These are the options I eventually narrowed down and considered seriously for myself:
- Text files (Jrnl / Foam / Obsidian / Emacs-OrgMode / StackEdit)
- Wikis (TiddlyWiki / Confluence / DokuWiki)
- Standard Notes App/Service
- Joplin
- Evernote
My notes on each are below, written here, so I can refer back to it a year or two from now when I will likely go through this again.
Text Files with synchronization
Simple text files are underrated. Easy to edit, easy to synchronize, and they will never be unsupported. Of course, they require file attachments to be handled separately. Searching through them must also be handled separately. (Searching is easy on desktop, but less so on mobile.) Editing text files on mobile isn’t always easy, especially in combination with synchronizing.

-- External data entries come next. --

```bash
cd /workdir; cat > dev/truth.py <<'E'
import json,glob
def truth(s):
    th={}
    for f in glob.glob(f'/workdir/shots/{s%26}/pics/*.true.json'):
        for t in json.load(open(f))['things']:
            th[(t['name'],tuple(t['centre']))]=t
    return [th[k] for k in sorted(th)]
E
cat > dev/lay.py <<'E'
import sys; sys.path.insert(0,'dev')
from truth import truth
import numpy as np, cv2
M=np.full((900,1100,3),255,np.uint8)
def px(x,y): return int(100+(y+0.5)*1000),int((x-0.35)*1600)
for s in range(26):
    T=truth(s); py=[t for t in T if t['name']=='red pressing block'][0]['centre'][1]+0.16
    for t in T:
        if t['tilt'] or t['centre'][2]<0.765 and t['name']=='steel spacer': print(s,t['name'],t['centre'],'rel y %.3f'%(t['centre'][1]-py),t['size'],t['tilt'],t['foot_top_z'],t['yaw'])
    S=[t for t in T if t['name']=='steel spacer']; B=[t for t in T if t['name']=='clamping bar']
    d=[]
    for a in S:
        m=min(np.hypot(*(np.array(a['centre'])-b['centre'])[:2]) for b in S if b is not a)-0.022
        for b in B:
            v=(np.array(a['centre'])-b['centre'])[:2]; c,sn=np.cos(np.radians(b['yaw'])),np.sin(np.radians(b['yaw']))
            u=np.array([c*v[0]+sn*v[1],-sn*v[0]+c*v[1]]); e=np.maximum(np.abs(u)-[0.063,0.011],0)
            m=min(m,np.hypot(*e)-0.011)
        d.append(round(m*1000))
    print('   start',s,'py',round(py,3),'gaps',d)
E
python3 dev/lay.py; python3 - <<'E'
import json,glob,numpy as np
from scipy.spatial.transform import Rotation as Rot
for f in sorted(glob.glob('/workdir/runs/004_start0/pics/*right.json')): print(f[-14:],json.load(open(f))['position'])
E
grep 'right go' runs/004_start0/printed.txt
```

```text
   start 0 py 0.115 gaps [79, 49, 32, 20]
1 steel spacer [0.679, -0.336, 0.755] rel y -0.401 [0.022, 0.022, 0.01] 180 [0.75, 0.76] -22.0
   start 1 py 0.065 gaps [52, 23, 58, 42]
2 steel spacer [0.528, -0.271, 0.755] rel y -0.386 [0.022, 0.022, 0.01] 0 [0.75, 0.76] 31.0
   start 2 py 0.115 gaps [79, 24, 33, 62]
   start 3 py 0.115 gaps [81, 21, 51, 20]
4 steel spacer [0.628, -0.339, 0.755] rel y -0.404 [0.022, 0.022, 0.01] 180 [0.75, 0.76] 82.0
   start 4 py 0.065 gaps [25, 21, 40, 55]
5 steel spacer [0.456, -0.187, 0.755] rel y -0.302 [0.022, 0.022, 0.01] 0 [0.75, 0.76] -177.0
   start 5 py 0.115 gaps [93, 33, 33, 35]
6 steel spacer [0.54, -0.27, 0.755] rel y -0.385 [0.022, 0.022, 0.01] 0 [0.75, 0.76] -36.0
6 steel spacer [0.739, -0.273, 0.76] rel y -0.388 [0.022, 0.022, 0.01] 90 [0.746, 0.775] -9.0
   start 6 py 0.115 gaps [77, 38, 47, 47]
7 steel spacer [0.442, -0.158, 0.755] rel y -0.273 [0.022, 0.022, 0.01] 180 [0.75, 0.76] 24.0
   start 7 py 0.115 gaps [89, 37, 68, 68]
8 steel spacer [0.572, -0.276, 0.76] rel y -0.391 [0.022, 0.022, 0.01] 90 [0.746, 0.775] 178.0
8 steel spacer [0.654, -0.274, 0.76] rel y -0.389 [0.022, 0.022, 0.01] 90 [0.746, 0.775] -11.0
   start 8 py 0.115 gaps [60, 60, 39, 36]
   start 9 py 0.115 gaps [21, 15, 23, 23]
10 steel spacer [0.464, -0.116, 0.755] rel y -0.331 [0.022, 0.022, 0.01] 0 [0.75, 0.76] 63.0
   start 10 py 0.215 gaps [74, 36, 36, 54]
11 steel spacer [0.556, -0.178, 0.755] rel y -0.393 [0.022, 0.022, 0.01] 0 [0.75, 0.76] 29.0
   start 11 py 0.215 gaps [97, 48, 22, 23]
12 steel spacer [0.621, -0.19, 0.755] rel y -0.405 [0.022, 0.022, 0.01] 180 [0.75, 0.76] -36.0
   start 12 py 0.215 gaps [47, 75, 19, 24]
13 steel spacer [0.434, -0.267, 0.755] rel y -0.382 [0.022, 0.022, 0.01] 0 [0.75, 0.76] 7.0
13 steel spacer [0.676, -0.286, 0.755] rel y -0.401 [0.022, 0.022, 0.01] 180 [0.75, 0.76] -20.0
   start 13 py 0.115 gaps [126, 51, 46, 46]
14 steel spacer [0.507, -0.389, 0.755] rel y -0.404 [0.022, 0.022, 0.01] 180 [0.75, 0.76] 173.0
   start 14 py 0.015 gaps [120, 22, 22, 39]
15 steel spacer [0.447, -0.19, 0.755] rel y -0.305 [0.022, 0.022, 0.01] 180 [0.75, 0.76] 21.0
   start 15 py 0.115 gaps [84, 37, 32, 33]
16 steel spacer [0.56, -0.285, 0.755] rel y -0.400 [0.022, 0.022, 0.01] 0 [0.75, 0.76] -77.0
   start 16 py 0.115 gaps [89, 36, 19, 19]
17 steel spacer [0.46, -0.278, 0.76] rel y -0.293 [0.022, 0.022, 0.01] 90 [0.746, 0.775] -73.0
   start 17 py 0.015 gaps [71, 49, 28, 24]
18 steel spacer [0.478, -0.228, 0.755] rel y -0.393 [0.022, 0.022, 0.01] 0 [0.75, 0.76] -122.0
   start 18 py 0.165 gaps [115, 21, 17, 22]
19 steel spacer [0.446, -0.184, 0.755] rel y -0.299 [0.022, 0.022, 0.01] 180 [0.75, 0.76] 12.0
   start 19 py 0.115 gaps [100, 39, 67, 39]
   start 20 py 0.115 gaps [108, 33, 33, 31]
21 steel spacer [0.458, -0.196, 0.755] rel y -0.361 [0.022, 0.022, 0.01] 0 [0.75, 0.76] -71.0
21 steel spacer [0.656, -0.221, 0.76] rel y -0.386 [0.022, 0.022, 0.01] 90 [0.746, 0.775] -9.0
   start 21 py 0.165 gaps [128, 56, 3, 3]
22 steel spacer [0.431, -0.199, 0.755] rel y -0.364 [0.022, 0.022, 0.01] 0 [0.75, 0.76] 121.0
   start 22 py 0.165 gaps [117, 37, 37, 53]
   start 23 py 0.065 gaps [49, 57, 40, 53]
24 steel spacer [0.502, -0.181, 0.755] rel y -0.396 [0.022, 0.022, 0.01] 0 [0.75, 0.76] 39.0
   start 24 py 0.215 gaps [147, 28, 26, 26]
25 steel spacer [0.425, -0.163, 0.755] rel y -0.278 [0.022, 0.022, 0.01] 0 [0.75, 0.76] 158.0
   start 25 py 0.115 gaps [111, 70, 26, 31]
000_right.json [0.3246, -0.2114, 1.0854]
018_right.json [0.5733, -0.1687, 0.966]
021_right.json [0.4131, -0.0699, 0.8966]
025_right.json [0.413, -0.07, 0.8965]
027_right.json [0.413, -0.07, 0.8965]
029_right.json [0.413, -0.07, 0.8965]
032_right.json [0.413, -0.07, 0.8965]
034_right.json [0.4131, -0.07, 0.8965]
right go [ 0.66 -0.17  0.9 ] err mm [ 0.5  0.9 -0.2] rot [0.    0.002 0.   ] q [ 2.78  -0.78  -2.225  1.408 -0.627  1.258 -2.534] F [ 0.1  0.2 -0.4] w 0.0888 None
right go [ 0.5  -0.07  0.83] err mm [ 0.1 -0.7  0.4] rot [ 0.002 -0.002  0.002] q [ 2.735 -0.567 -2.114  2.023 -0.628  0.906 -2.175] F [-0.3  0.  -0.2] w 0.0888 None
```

Some newer options, like Foam and Obsidian, are interesting. The underlying notes are plain text files, usually in Markdown, and the tool supports interlinking and other higher level features on top of those simple files.
A quick summary of the plain text options I researched:
- jrnl - The command line tool, not the commercial service. Excellent on desktop and I’ve used it for quick notes anytime working on linux. No obvious way to use it easily on mobile. No support for attachments.
- Foam - Felt rough to me with VS Code, no obvious mobile option.
- Obsidian - Interesting and has promise. Will review again when they release mobile apps.
- Emacs-OrgMode - I’m a Vim person. (I would have learned Emacs just for the OrgMode, as some people swear by it, but there’s no obvious mobile solution. That’s my excuse.)
- StackEdit - Probably useable for manual markdown based notes solution when synchronized with GoogleDrive or Github. I use StackEdit often, but didn’t feel right to me for my overall notes solution.
In the end, as much as a like simple text files, I like certain higher level conveniences more. I’ll probably check out Obsidian again in the future after the mobile apps are released.
Wikis
Using a wiki for notes seems a little heavy handed by some, but I’ve used wikis so much for years that I think it would be fine for me, and I’ve seriously considered this option for all my notes a few times.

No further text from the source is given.